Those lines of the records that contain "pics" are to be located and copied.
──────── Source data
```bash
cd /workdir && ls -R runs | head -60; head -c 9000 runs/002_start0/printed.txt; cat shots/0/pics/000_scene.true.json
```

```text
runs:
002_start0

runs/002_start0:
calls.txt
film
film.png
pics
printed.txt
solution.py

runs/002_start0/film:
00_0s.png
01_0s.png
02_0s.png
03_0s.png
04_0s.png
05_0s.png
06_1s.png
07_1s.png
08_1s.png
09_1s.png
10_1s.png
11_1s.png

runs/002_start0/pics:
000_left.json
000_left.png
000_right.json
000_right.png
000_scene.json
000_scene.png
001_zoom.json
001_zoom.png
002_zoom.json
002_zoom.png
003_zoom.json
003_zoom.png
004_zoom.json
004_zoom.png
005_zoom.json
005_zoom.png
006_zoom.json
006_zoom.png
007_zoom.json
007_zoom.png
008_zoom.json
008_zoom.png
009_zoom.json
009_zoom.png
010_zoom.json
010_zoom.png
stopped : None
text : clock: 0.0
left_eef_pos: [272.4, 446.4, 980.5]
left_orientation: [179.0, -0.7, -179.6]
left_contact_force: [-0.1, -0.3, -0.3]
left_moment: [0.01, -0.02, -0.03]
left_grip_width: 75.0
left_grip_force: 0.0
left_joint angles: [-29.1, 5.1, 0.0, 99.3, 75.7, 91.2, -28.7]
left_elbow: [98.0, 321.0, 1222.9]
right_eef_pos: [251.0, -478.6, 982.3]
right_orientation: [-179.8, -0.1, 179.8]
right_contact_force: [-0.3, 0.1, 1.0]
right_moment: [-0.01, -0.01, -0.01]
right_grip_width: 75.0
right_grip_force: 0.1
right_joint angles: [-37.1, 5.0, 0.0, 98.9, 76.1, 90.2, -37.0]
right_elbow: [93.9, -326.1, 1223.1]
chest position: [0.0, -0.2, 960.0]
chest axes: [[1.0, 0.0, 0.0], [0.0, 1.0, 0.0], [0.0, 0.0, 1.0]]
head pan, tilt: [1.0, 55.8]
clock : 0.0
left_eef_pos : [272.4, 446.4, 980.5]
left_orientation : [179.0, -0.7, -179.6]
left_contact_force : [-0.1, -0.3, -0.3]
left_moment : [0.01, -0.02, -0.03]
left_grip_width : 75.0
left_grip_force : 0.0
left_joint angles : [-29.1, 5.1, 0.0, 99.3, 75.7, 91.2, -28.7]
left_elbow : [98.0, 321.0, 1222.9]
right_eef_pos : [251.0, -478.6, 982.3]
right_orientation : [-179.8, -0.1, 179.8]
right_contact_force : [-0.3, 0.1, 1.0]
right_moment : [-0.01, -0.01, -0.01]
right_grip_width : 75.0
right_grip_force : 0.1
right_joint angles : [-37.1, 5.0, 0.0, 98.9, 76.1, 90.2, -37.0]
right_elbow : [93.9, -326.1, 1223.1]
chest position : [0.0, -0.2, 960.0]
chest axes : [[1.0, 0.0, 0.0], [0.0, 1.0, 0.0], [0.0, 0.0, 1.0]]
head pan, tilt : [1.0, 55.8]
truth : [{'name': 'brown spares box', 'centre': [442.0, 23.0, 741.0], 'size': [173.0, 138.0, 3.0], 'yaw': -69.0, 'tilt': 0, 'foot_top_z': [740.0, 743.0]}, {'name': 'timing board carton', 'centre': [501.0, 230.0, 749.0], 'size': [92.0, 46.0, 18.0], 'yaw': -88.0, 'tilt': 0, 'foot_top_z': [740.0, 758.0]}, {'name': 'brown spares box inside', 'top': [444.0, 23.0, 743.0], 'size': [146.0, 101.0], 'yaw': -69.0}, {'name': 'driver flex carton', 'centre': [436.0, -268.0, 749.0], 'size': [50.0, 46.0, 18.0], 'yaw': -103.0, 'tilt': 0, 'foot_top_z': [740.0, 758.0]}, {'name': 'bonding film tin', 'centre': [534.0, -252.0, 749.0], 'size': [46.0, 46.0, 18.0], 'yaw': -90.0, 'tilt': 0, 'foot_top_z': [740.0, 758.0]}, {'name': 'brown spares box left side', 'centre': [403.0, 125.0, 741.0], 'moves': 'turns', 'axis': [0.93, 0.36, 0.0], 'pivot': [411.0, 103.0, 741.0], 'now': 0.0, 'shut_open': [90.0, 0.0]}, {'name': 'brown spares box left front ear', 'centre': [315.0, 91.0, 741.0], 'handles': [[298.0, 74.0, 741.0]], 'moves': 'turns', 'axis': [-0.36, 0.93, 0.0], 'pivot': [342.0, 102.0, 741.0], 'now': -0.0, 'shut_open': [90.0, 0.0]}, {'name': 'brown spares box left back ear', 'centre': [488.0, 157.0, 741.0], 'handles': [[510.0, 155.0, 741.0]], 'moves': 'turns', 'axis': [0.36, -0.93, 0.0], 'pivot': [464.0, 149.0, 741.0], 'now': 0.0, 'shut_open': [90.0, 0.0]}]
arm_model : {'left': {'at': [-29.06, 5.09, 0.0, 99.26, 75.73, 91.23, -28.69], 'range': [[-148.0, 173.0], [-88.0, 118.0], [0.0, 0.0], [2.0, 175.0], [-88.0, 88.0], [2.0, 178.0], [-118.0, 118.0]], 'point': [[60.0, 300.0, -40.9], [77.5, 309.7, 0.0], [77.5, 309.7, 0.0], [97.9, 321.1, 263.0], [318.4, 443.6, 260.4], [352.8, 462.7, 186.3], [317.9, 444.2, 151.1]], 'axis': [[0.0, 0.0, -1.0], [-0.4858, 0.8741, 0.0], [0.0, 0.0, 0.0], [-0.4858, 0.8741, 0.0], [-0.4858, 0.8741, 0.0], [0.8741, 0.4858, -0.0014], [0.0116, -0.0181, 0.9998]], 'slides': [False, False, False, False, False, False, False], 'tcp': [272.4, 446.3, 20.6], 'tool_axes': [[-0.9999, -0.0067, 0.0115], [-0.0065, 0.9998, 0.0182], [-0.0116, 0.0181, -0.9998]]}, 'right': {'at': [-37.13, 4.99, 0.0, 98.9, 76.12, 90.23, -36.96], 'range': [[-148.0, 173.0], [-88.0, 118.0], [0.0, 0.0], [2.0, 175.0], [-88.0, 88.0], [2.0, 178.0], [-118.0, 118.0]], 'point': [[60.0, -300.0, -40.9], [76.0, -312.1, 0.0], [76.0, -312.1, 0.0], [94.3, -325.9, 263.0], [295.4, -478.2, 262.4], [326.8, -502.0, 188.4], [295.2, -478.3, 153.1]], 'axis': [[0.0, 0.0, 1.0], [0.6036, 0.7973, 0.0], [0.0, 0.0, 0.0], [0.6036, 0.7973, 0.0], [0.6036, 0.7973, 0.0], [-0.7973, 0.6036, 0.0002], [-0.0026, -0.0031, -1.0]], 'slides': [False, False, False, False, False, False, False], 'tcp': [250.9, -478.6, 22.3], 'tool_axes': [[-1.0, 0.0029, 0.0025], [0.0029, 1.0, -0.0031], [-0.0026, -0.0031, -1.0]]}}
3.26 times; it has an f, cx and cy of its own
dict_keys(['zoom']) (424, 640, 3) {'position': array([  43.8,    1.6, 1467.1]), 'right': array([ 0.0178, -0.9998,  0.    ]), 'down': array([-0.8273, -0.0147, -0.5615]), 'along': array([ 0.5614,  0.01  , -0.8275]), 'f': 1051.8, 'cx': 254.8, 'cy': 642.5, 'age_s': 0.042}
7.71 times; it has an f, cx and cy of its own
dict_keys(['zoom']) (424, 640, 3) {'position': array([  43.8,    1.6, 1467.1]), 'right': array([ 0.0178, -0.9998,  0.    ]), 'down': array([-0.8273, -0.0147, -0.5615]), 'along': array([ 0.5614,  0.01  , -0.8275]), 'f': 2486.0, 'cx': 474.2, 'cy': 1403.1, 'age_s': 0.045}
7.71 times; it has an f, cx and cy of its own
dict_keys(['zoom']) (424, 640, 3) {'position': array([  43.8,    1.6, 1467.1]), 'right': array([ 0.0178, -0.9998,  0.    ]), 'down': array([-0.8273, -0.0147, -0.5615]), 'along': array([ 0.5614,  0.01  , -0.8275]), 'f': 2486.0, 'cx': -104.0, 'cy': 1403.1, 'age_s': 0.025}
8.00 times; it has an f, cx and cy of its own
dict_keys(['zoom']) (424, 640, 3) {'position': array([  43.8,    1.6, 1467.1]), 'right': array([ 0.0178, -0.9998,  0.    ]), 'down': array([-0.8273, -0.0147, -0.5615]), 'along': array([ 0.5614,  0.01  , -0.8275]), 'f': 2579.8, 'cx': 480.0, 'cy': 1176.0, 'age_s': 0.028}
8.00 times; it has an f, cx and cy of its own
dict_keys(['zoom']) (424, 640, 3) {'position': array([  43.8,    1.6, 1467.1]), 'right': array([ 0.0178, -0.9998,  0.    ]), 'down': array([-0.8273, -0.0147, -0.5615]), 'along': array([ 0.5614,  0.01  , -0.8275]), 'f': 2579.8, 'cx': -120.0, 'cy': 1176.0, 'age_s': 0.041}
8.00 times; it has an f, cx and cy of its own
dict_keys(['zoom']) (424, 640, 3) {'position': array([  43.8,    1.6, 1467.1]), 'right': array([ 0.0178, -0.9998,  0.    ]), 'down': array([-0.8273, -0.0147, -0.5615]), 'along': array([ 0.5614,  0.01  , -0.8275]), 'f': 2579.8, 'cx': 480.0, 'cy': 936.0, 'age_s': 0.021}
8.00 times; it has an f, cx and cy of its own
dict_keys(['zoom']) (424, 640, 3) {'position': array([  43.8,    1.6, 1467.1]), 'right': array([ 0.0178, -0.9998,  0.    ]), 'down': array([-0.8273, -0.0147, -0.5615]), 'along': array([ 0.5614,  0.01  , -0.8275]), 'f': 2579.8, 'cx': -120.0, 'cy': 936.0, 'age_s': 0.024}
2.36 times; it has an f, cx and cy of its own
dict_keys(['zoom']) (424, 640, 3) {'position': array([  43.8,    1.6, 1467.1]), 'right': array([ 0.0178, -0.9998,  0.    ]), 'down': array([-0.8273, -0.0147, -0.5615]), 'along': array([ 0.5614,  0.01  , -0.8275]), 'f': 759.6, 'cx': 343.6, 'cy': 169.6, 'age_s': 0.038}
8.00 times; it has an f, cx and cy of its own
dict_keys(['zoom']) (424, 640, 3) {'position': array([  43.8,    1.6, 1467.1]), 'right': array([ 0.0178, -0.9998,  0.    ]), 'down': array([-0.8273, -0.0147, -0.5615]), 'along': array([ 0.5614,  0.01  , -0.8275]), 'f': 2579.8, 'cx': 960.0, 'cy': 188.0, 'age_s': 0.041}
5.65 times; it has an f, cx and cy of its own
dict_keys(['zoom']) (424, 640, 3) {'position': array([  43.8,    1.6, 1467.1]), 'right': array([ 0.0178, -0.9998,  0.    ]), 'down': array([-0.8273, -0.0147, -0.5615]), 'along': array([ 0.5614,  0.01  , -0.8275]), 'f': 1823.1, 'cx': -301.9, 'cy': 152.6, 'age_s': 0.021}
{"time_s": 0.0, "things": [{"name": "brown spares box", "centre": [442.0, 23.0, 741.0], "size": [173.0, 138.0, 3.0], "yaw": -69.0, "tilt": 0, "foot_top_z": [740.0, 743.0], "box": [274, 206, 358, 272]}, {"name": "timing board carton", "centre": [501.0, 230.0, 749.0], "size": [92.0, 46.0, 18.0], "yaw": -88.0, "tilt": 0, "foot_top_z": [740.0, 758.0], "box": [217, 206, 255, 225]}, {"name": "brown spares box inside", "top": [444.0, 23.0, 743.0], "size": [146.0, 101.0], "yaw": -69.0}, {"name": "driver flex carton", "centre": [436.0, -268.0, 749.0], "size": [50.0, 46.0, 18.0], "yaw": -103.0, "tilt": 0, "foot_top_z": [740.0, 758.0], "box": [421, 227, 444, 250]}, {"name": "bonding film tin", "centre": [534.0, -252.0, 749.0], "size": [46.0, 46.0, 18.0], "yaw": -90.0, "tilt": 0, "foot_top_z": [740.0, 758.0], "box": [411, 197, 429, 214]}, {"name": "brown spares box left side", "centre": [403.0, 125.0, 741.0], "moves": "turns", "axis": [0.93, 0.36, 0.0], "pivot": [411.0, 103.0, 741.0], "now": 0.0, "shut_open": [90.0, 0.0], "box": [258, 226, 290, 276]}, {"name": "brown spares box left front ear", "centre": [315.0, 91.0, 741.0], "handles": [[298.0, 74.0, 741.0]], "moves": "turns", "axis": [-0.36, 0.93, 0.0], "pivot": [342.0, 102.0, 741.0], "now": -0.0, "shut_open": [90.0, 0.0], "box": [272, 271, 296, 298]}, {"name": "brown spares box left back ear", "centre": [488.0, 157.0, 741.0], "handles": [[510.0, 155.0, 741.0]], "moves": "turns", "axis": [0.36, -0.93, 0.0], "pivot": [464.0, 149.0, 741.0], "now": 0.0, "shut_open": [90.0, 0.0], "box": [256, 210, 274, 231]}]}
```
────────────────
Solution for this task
cd /workdir && ls -R runs | head -60; head -c 9000 runs/002_start0/printed.txt; cat shots/0/pics/000_scene.true.json
pics
runs/002_start0/pics:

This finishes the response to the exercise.